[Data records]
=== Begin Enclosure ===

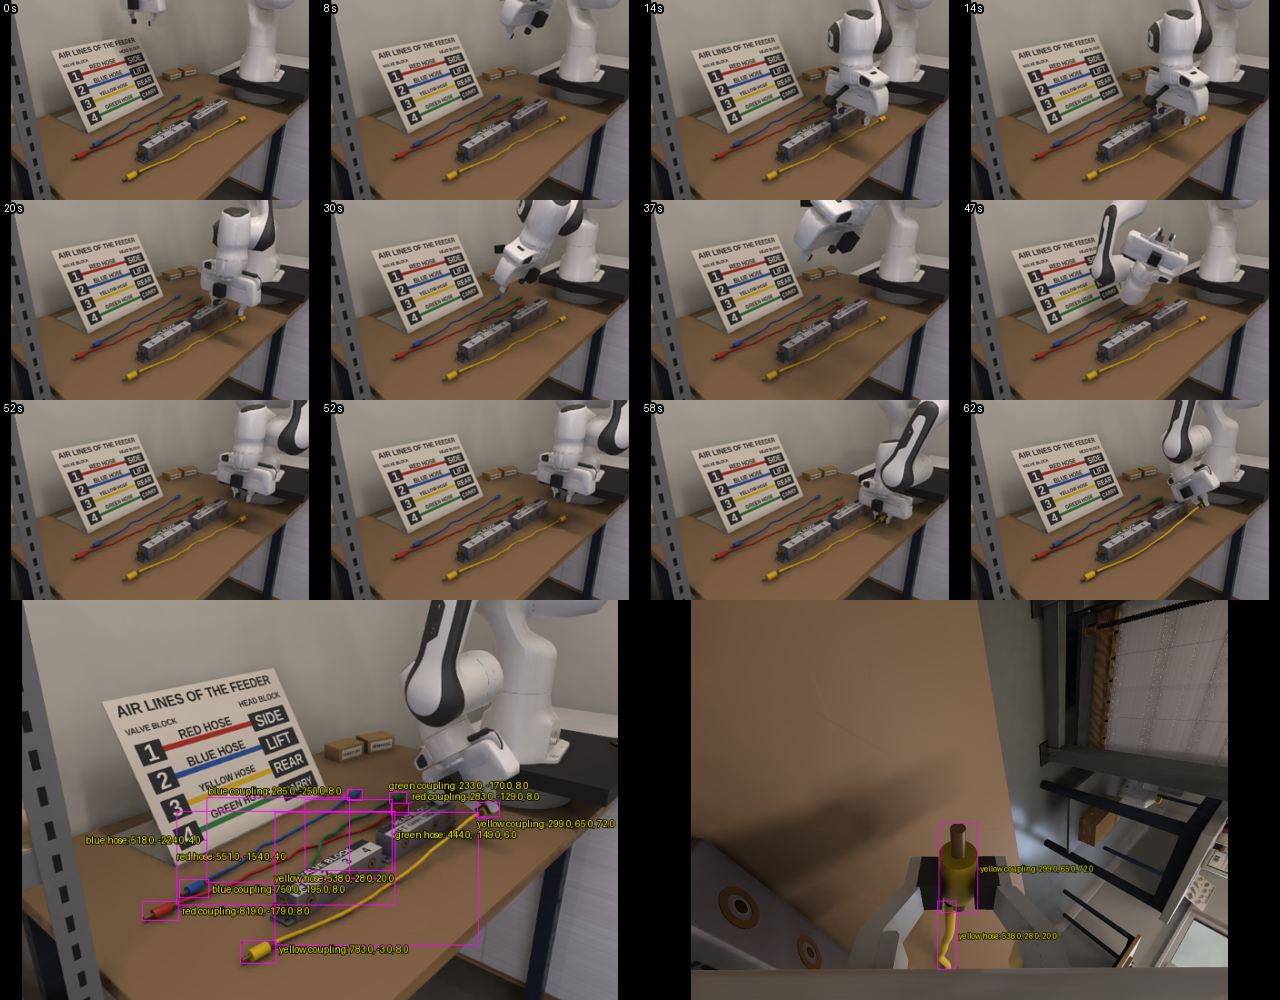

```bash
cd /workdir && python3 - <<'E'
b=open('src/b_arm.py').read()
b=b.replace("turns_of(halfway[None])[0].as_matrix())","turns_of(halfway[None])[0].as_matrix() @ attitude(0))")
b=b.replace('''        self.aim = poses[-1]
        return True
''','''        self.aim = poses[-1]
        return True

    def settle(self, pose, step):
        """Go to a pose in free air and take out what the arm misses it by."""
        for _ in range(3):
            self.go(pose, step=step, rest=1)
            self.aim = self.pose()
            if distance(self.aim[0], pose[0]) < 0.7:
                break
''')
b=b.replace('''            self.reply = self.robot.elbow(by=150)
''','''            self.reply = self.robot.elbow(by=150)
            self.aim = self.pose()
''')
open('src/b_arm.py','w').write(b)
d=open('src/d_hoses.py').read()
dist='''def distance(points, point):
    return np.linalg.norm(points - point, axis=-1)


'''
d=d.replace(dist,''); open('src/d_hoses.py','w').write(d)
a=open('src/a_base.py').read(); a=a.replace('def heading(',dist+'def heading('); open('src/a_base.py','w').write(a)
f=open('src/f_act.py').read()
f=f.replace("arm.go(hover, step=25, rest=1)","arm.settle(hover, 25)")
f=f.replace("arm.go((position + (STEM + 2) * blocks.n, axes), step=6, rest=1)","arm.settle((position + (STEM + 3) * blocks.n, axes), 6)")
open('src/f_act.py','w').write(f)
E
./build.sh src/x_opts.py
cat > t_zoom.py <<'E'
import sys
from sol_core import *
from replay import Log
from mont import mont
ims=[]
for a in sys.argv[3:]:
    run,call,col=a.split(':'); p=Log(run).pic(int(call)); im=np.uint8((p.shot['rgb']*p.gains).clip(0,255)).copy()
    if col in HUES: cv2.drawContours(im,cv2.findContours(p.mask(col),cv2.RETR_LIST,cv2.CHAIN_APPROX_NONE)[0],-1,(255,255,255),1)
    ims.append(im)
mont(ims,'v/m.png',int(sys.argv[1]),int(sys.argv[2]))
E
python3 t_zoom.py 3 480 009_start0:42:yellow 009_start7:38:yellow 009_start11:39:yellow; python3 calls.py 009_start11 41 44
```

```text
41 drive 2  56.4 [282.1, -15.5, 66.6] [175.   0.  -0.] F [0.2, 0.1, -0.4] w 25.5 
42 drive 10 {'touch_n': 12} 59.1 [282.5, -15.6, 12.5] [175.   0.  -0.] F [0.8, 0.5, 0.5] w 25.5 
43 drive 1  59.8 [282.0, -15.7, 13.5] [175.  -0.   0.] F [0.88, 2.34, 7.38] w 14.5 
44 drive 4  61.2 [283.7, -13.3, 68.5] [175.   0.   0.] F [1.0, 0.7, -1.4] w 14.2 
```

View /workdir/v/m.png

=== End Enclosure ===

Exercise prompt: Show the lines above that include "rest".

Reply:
            self.go(pose, step=step, rest=1)
f=f.replace("arm.go(hover, step=25, rest=1)","arm.settle(hover, 25)")
f=f.replace("arm.go((position + (STEM + 2) * blocks.n, axes), step=6, rest=1)","arm.settle((position + (STEM + 3) * blocks.n, axes), 6)")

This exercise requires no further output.